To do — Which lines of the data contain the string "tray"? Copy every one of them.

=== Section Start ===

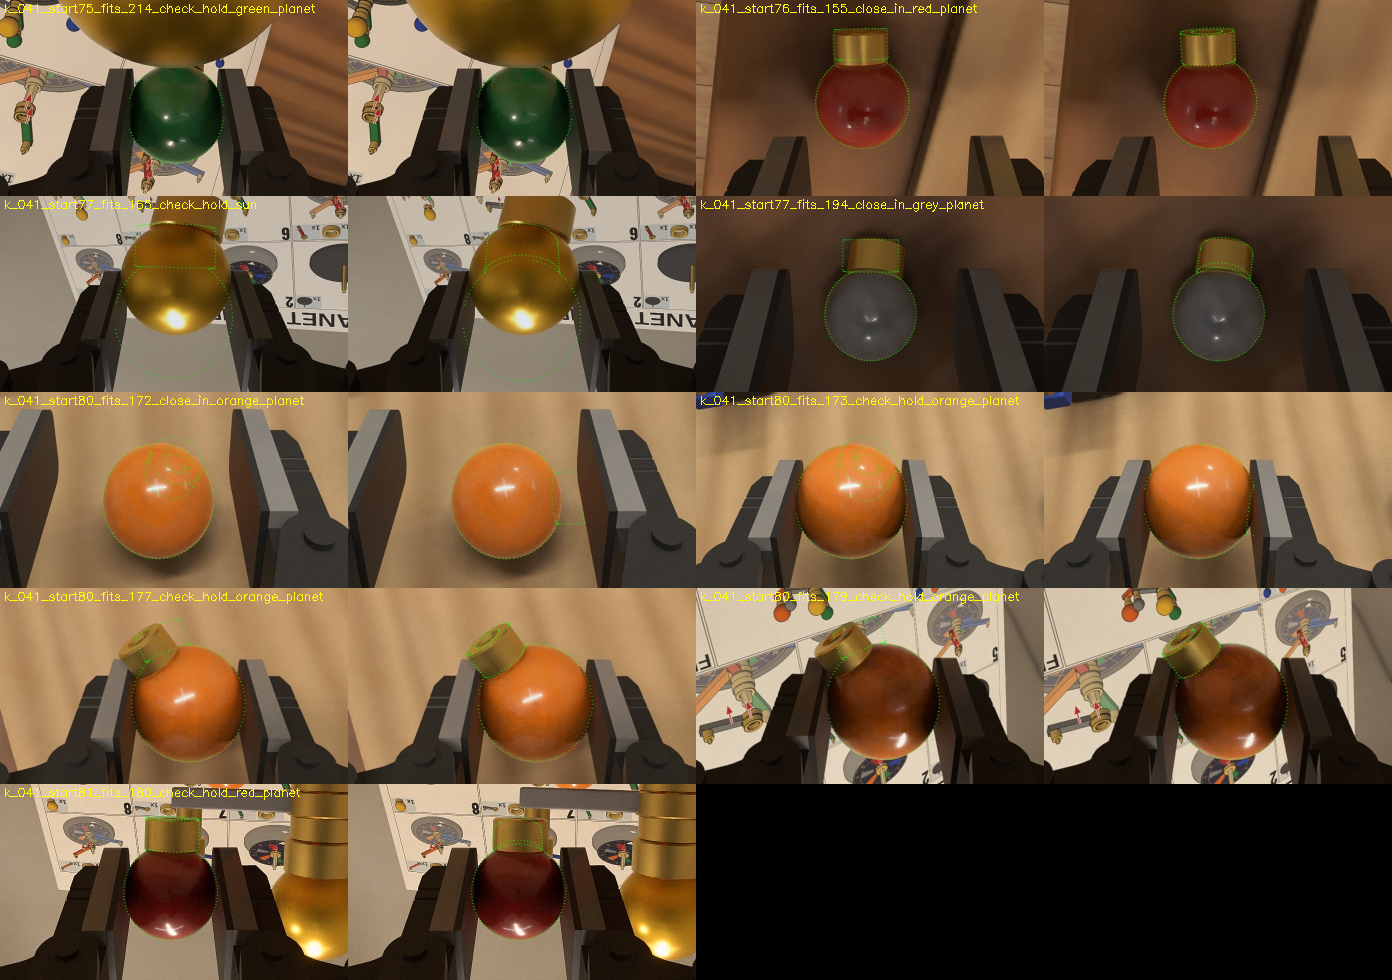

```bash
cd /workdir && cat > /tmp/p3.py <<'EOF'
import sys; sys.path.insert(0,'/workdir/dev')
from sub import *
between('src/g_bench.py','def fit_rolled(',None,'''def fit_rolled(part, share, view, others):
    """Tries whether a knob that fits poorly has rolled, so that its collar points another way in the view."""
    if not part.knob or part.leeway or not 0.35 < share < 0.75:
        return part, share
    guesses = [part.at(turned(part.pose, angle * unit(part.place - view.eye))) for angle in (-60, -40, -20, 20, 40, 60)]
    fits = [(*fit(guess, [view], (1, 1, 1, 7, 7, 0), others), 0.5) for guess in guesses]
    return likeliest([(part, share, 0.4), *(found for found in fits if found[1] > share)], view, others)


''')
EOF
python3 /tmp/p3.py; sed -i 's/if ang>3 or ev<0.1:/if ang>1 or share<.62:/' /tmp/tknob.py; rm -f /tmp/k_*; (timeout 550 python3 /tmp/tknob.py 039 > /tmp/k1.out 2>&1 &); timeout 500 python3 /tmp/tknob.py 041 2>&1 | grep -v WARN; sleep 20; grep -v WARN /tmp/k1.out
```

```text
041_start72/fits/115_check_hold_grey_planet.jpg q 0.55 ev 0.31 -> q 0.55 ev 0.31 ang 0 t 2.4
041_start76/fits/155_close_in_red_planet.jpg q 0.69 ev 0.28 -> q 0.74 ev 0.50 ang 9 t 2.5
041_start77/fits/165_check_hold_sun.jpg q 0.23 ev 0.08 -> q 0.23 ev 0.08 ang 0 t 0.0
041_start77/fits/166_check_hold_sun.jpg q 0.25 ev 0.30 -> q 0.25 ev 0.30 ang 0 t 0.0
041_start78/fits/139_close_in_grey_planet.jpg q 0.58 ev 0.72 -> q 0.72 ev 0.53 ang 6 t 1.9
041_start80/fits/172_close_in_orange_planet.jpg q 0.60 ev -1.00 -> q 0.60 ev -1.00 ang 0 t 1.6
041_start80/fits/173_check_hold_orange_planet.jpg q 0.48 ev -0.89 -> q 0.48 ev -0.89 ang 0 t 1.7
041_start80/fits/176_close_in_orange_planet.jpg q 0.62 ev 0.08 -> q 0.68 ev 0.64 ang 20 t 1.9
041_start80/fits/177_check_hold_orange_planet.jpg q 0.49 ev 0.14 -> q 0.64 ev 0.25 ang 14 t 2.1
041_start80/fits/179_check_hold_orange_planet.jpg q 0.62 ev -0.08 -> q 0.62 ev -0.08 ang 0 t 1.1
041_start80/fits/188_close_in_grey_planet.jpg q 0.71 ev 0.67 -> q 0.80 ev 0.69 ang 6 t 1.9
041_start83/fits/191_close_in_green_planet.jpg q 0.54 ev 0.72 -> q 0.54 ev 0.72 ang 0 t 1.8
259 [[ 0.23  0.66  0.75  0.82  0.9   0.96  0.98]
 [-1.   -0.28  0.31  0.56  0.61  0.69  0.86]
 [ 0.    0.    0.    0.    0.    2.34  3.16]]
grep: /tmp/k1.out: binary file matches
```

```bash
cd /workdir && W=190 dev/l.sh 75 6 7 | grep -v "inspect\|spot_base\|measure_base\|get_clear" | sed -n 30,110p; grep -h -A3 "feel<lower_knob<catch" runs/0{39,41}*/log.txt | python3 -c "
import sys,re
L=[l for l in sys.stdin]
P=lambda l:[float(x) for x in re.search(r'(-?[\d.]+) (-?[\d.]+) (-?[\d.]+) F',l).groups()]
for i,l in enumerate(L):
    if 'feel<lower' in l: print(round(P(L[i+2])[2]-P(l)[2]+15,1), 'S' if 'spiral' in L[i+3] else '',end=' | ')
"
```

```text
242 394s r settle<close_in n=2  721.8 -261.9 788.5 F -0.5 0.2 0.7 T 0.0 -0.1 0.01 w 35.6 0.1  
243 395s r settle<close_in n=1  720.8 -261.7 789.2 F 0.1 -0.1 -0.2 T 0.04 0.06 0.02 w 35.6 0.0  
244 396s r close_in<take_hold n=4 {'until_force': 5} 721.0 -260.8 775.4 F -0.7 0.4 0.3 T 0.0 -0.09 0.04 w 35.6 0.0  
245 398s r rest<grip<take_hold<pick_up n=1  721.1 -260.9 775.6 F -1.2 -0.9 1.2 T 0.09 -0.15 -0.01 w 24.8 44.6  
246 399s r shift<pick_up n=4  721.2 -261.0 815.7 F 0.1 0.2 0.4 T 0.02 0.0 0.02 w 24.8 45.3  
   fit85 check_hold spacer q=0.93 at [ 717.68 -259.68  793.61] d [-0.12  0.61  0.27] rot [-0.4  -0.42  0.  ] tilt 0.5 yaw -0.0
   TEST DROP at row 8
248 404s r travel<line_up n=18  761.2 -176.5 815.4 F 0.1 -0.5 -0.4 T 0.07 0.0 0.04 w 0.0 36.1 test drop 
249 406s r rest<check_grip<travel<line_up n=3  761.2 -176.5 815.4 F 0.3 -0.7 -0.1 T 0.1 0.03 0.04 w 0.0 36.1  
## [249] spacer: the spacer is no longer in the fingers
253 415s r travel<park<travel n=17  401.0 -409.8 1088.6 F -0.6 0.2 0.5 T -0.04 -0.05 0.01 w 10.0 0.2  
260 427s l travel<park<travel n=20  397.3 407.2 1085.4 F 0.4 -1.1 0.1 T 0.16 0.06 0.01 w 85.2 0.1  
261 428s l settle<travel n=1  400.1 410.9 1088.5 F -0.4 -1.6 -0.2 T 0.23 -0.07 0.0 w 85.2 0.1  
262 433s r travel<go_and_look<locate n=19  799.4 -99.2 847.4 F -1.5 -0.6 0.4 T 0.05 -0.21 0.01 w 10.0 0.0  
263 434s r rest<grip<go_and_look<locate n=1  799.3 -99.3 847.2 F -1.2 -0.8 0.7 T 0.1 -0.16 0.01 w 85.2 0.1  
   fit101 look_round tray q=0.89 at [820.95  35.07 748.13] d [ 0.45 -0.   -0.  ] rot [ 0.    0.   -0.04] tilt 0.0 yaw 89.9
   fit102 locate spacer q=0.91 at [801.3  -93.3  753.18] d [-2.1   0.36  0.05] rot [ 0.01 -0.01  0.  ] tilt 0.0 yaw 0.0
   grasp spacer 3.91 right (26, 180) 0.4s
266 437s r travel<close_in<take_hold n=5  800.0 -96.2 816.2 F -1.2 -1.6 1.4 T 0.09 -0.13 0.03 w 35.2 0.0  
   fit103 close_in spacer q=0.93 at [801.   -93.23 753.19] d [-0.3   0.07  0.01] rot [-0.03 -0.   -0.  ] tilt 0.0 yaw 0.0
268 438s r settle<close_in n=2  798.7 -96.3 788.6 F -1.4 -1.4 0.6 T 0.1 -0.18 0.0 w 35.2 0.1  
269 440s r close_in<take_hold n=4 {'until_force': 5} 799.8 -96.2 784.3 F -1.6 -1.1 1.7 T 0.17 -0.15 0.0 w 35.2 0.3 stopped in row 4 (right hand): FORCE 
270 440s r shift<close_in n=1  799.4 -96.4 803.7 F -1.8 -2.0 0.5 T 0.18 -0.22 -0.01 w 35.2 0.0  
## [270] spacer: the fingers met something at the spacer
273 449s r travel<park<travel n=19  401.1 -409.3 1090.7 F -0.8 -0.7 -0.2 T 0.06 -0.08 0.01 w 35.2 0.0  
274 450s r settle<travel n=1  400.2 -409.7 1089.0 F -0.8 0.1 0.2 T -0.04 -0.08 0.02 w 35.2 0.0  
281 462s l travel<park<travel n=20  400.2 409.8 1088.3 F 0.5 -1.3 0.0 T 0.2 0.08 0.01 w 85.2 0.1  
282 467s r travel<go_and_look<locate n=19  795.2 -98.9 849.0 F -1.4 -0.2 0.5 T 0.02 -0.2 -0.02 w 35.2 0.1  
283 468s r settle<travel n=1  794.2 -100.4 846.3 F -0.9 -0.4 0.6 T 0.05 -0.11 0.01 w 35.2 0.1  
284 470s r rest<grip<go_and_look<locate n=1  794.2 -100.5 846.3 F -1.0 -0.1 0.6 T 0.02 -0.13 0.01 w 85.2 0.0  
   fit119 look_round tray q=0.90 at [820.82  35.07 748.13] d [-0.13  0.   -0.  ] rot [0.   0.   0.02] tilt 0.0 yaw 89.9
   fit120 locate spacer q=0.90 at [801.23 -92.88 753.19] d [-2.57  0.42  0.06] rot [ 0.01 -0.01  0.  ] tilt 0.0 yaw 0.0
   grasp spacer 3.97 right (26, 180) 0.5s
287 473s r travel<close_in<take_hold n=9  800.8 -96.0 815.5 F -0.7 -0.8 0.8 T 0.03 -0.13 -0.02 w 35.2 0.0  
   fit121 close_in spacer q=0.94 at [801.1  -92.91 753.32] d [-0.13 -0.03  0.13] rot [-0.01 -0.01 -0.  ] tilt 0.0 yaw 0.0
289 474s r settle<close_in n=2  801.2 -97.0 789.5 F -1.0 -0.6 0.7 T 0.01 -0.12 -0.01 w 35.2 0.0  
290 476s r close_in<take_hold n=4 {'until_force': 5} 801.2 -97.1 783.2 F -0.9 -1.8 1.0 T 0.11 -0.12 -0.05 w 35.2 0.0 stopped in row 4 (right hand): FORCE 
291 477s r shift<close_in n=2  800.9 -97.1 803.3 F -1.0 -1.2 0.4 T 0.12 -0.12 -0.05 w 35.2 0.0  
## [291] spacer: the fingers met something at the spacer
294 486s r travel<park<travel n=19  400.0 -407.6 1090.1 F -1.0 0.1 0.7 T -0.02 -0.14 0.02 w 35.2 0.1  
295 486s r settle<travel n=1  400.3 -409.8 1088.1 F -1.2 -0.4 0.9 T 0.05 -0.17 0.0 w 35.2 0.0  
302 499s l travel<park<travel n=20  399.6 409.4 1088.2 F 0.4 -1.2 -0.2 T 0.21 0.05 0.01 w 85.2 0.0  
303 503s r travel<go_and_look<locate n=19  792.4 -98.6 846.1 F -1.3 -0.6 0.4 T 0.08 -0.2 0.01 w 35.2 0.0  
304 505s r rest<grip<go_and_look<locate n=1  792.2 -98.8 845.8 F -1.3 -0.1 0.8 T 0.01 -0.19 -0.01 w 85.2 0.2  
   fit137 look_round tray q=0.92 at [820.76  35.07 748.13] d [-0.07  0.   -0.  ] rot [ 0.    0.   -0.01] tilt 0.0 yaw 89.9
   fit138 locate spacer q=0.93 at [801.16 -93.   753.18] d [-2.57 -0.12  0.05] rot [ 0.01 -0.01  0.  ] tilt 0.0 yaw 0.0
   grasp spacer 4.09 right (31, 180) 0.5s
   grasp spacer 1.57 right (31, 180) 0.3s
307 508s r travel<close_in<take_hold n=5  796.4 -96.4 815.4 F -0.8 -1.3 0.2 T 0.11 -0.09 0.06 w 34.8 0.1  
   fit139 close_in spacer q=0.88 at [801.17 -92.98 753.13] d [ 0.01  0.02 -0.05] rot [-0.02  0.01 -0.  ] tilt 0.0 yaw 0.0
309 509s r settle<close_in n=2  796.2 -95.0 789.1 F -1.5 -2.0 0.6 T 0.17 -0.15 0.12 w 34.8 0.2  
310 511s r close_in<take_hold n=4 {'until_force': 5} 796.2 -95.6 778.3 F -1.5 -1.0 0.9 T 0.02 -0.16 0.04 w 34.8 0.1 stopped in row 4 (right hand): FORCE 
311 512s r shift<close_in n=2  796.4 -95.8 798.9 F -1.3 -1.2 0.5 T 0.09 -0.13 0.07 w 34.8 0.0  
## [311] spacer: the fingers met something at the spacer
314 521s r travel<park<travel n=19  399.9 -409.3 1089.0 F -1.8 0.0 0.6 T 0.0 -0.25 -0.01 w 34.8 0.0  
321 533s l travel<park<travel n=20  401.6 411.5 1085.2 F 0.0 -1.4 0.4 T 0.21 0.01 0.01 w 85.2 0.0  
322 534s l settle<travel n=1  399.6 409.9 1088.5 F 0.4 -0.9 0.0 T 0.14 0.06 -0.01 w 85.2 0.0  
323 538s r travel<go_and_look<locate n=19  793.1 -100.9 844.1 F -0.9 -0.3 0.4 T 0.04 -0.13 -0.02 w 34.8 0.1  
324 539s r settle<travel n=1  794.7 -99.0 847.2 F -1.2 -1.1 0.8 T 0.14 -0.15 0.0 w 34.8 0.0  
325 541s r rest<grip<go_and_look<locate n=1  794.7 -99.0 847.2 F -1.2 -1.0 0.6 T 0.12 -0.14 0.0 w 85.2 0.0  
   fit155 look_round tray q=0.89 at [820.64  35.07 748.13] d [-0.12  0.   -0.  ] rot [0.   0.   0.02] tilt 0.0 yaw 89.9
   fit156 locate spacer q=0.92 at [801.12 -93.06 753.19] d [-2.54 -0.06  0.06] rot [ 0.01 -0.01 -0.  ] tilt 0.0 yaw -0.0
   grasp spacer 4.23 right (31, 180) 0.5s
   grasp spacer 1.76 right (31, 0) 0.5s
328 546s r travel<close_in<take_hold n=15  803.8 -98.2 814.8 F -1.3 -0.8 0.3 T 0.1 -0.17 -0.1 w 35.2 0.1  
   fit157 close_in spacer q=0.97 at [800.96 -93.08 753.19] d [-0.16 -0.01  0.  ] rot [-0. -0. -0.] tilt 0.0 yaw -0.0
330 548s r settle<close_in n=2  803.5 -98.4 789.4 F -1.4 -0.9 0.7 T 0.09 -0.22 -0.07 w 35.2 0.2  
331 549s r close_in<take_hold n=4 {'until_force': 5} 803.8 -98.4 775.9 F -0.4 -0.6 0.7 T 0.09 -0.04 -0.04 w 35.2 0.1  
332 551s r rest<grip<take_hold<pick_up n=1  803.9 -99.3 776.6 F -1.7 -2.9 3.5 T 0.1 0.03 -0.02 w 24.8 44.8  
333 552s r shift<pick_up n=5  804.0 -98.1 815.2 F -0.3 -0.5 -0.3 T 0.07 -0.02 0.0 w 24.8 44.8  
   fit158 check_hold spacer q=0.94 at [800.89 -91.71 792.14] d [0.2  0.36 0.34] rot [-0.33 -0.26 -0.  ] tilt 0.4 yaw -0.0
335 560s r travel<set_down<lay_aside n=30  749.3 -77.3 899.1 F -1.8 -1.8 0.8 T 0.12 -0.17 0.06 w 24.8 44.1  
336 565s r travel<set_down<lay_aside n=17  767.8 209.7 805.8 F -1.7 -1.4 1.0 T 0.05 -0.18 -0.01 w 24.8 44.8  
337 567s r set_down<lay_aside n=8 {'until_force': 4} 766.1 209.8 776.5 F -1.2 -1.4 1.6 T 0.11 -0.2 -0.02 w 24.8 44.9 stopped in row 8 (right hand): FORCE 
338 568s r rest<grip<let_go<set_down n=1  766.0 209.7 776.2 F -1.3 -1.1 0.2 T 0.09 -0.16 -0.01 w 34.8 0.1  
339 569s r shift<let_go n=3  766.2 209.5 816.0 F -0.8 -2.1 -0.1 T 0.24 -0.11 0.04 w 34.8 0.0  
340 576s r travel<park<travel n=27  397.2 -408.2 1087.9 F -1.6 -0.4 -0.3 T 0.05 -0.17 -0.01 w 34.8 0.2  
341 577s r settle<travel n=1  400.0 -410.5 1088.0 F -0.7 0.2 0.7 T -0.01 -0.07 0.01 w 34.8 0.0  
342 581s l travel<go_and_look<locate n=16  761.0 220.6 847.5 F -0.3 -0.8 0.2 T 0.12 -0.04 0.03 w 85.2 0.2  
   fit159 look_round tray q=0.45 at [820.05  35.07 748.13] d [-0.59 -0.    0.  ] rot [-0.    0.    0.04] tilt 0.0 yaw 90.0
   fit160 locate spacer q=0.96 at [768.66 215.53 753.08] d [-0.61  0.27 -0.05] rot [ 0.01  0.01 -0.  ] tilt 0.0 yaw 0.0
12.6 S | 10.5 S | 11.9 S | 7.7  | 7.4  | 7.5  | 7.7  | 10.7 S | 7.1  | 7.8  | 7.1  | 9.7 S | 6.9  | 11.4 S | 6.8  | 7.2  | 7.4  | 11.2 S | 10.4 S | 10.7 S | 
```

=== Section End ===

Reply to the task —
   fit101 look_round tray q=0.89 at [820.95  35.07 748.13] d [ 0.45 -0.   -0.  ] rot [ 0.    0.   -0.04] tilt 0.0 yaw 89.9
   fit119 look_round tray q=0.90 at [820.82  35.07 748.13] d [-0.13  0.   -0.  ] rot [0.   0.   0.02] tilt 0.0 yaw 89.9
   fit137 look_round tray q=0.92 at [820.76  35.07 748.13] d [-0.07  0.   -0.  ] rot [ 0.    0.   -0.01] tilt 0.0 yaw 89.9
   fit155 look_round tray q=0.89 at [820.64  35.07 748.13] d [-0.12  0.   -0.  ] rot [0.   0.   0.02] tilt 0.0 yaw 89.9
   fit159 look_round tray q=0.45 at [820.05  35.07 748.13] d [-0.59 -0.    0.  ] rot [-0.    0.    0.04] tilt 0.0 yaw 90.0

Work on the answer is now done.